The non-stop – or so it seems, television advertising letting all of us viewers know that the 2020 Medicare Open Enrollment window is about to slam shut is nearly over. For those of us age 65 or older, this is not an opportunity to ignore. And given the frequency and repetition (the commercials are repeated, rarely ever different), at least on the channels that I watch (maybe that's the problem?), I feel like Bill Murray reliving his previous 24 hours endlessly in the movie, "Groundhog Day." However, unlike the movie, I can't do anything to undo what is constantly bombarding me on television. Switching channels during the commercials wouldn't really help because usually I'm watching a specific program – in between the commercials, and switching back and forth seems like too much effort. Besides, I might lose the continuity of the program I'm watching if I were to mis-time my switch. I suppose I could mute the commercial, but I've heard Joe Namath – and others – talk about the "give back benefit," the "zero dollar premiums in your area," and the possible additional benefits: "vision including contacts, hearing aids and batteries, home-delivered meals, dental and rides to your doctor's appointment" so often that even if I couldn't hear Joe actually promoting, I would still hear what he's saying in my head, since I've probably heard it already a hundred times since the enrollment period began.
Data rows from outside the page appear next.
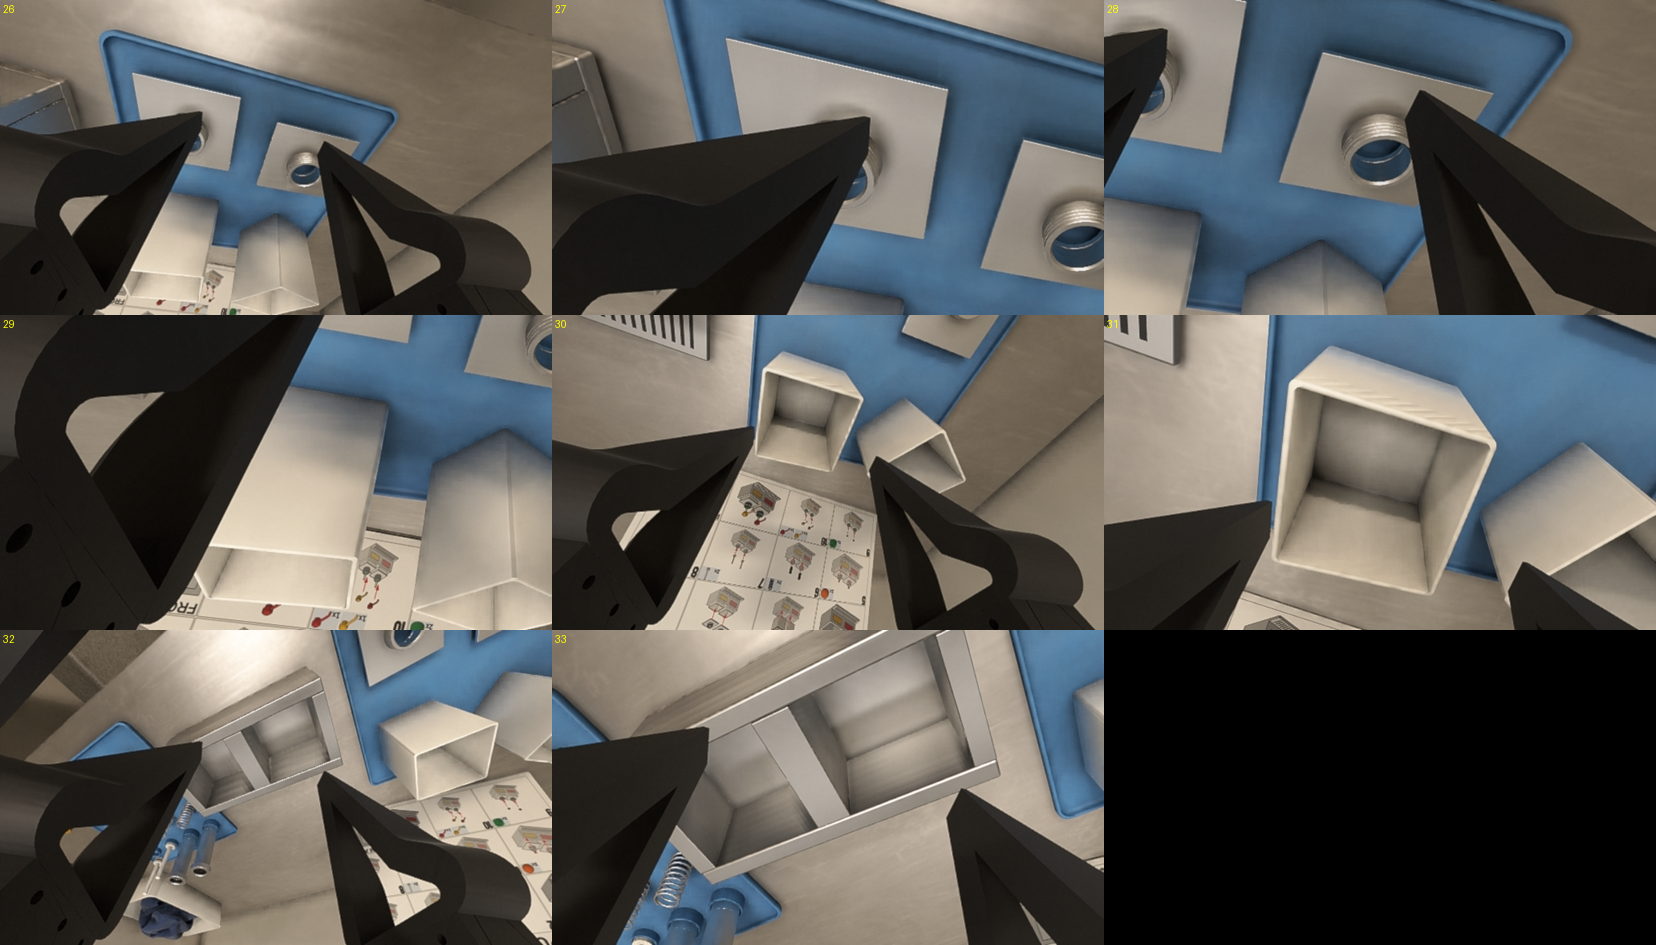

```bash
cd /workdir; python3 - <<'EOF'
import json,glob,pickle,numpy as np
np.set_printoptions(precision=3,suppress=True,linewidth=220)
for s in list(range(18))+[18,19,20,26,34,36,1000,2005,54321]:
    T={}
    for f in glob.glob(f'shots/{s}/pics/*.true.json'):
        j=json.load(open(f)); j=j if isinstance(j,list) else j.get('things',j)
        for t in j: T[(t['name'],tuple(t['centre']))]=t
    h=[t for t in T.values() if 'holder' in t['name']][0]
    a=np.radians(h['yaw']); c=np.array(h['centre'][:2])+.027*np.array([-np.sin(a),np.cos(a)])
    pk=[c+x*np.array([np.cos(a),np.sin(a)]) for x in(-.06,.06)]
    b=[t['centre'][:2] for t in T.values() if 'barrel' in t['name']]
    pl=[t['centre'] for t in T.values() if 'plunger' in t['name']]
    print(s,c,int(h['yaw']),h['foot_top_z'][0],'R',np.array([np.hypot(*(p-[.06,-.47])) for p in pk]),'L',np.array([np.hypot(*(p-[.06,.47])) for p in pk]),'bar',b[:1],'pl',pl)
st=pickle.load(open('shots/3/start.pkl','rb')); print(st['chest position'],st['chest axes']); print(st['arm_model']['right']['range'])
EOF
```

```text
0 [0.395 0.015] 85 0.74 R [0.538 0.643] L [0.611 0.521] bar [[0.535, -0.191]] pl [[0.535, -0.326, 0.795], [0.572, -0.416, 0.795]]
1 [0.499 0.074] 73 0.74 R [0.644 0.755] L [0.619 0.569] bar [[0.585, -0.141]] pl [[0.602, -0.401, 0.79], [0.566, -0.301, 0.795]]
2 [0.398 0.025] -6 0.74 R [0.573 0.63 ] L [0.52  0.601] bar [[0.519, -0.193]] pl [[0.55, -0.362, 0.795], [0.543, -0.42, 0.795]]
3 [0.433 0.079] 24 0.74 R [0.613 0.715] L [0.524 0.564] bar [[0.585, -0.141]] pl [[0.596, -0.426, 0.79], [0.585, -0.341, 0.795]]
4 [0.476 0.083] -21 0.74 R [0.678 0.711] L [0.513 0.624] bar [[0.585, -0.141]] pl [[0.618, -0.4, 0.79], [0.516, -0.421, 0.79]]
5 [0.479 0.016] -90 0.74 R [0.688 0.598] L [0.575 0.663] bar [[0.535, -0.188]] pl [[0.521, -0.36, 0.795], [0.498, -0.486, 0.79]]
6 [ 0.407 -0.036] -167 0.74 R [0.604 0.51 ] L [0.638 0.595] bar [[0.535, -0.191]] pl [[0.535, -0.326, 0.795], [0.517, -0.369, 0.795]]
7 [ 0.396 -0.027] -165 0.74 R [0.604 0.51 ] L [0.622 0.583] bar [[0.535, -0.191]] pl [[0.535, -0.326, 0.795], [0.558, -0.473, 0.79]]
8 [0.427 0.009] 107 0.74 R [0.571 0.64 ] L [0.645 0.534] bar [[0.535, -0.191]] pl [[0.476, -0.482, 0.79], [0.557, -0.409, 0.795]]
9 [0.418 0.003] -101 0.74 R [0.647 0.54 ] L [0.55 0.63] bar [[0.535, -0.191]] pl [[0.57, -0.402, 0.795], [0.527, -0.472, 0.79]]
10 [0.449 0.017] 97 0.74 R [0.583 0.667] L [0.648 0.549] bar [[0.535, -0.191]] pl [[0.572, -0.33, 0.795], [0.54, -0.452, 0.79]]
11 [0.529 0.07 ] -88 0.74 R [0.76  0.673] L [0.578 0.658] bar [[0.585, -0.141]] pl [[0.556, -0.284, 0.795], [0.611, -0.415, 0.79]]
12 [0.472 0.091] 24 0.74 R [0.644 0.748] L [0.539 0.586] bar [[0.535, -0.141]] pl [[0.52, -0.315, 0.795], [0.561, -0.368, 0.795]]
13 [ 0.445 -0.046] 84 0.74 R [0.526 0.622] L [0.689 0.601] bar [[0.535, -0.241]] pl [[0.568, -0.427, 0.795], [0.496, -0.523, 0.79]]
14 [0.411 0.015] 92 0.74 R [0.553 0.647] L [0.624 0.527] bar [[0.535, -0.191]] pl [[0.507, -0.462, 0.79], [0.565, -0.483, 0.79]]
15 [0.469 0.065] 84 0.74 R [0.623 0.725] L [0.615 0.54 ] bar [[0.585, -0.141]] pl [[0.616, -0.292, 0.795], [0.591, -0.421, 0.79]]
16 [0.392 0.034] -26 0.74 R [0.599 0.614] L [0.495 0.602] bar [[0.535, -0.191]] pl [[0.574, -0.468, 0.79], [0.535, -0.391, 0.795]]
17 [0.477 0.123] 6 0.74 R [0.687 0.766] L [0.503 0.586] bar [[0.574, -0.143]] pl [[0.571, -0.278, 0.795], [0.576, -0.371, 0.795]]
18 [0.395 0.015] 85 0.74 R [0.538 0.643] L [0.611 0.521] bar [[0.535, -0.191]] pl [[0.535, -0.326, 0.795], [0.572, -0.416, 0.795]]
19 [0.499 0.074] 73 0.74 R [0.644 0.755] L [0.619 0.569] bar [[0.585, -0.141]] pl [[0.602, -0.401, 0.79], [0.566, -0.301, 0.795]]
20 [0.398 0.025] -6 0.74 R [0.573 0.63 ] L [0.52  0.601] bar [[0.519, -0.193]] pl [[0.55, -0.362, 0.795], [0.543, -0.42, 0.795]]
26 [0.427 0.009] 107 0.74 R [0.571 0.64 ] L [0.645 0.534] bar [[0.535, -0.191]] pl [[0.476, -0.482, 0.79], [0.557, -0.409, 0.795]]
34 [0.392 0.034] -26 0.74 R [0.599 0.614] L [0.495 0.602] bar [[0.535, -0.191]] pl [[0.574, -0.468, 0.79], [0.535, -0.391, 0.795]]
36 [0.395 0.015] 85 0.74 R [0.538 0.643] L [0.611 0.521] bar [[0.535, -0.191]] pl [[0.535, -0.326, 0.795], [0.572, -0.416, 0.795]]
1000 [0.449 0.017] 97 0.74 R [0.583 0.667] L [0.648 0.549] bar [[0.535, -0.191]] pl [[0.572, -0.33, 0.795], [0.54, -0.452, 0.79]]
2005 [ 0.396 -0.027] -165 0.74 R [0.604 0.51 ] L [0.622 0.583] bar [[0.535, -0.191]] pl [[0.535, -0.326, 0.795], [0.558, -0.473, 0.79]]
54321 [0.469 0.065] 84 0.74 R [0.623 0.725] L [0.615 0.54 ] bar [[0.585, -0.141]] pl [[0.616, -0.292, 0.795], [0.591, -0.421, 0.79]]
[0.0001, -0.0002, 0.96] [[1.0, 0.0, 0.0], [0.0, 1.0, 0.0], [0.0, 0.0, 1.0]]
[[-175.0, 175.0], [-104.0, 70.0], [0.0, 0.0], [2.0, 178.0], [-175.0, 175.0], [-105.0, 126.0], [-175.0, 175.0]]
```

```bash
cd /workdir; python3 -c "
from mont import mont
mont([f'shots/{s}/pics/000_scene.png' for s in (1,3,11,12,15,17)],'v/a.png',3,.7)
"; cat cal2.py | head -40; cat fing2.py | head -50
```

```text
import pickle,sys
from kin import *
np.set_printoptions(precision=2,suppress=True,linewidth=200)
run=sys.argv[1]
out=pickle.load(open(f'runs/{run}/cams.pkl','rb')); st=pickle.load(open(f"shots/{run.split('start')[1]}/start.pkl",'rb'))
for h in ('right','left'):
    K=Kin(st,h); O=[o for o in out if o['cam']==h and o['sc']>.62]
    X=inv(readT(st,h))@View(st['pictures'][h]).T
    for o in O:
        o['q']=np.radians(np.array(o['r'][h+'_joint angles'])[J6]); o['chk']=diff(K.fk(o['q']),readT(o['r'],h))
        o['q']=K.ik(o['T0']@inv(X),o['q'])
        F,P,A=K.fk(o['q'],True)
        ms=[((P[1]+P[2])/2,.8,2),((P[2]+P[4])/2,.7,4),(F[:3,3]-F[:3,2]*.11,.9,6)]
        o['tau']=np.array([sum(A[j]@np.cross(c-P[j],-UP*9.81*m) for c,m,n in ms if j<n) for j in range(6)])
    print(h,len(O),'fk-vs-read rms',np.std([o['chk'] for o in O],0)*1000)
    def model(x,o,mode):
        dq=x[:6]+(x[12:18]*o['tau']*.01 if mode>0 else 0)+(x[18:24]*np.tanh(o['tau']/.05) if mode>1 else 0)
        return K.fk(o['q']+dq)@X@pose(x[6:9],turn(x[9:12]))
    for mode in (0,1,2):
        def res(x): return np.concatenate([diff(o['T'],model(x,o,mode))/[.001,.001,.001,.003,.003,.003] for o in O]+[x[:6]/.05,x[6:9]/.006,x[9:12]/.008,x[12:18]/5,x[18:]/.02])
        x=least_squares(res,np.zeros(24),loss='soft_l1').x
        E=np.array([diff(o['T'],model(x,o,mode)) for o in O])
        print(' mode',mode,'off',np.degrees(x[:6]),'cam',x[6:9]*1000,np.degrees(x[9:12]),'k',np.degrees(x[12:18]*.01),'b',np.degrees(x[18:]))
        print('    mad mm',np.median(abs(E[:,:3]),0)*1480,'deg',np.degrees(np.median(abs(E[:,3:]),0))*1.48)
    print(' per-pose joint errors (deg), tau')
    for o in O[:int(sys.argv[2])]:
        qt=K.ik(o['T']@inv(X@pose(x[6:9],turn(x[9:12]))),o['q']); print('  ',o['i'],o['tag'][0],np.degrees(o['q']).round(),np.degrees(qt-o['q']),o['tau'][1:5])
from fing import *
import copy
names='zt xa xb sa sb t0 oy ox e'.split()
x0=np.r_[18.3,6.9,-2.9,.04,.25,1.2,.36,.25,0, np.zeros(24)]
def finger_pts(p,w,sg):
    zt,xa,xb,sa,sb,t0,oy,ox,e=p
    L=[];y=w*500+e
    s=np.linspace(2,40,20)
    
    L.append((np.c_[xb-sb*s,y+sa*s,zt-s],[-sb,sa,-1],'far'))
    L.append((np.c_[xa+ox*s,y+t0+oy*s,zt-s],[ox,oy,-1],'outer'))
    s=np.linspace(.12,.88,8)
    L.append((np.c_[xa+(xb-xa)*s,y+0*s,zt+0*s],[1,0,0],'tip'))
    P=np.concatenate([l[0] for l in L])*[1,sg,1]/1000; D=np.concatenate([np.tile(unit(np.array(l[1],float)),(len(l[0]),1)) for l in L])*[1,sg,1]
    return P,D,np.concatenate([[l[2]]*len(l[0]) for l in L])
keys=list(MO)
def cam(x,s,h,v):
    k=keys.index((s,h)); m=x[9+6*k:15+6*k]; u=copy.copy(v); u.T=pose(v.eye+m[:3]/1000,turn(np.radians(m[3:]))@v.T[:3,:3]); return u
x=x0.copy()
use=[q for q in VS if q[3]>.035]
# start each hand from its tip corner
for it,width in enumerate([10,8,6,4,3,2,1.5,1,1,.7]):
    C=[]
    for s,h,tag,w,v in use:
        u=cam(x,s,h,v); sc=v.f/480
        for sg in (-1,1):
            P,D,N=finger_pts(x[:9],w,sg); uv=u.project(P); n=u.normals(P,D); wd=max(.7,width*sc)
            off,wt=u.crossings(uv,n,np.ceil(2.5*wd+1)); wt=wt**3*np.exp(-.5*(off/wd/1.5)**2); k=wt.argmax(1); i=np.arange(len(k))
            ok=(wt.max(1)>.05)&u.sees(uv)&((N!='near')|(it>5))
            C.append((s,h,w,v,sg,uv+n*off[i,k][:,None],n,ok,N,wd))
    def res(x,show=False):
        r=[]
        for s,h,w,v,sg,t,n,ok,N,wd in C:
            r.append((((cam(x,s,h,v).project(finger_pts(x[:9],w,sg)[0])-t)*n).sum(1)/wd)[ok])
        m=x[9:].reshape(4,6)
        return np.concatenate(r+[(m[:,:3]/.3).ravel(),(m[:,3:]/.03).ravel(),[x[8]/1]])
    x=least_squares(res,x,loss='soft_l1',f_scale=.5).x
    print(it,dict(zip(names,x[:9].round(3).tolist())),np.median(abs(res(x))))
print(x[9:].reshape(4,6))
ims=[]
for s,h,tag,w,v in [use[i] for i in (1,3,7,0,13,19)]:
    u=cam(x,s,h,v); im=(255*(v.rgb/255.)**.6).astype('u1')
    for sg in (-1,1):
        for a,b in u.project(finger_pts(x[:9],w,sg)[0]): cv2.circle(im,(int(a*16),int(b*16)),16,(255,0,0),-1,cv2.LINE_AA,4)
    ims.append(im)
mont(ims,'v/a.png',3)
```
As I sit and write this on Tuesday, Dec. 1, the end is near, however: Dec. 7, 2020. On that day, the senior-centric advertising party (solicitation) will be over. Then the commercials will cease and desist – for now, only to return next year in November when the 2021 Open Enrollment period begins anew. Perhaps I'll be more inclined to act then. After all, I am their target audience. However, my being a senior with a pre-existing condition: cancer, limits and complicates my options. In addition, changing plans means changing doctors and though change can often be a good thing, for me, considering my life occasionally hangs in the balance, change might not be a good thing. In fact, it could be a downright bad thing. I mean, my oncologist has kept me alive for almost 12 years since my Feb. 27, 2009 non small cell lung cancer stage IV diagnosis. Granted, there may have been a slight revision of my diagnosis since three surgical biopsies performed earlier this year confirmed that what I actually have is papillary thyroid cancer. Nevertheless, changing now seems counterproductive, sort of. The damage is already done. I'm not sure there's much to gain now that a second opinion has similarly confirmed my updated diagnosis and has agreed with my current oncologist's treatment plan: Lenvima for me. But I do feel there's much to lose: nearly 12 years of treatment/experience with my present provider. And even though I understand that medical records can get transferred, I still feel I'd be putting myself at risk by forfeiting the knowledge that has been accumulated by the doctors who have been treating me/managing my care.
I imagine it's typical that a patient's survival depends in part on their emotional and psychological make-up. And of course on the doctors and staff that have been responsible for their care. And though I am not unaware of the possible mistake/blip on my medical radar with respect to my actual diagnosis, I still feel that I should stay on the horse on which I rode in on, if you know what I mean. Switching plans would mean switching doctors, staffs, procedures, et cetera. And I'm just not sure if I'm emotionally (there's that word again) equipped to deal with such upheaval in my life/care.
All of this being said – and sort of anticipated, listening to all those Medicare Open Enrollment commercials has made Kenny a very dull boy, and an aggravated one at that. I'm not sure I can take much more of it. Thankfully, mercilessly, the commercials will stop after Monday, Dec. 7. Although I think Joe did an excellent job promoting his cause, I'm afraid it's fallen on deaf ears. Now that I mention that, I wonder if my current provider offers hearing benefits.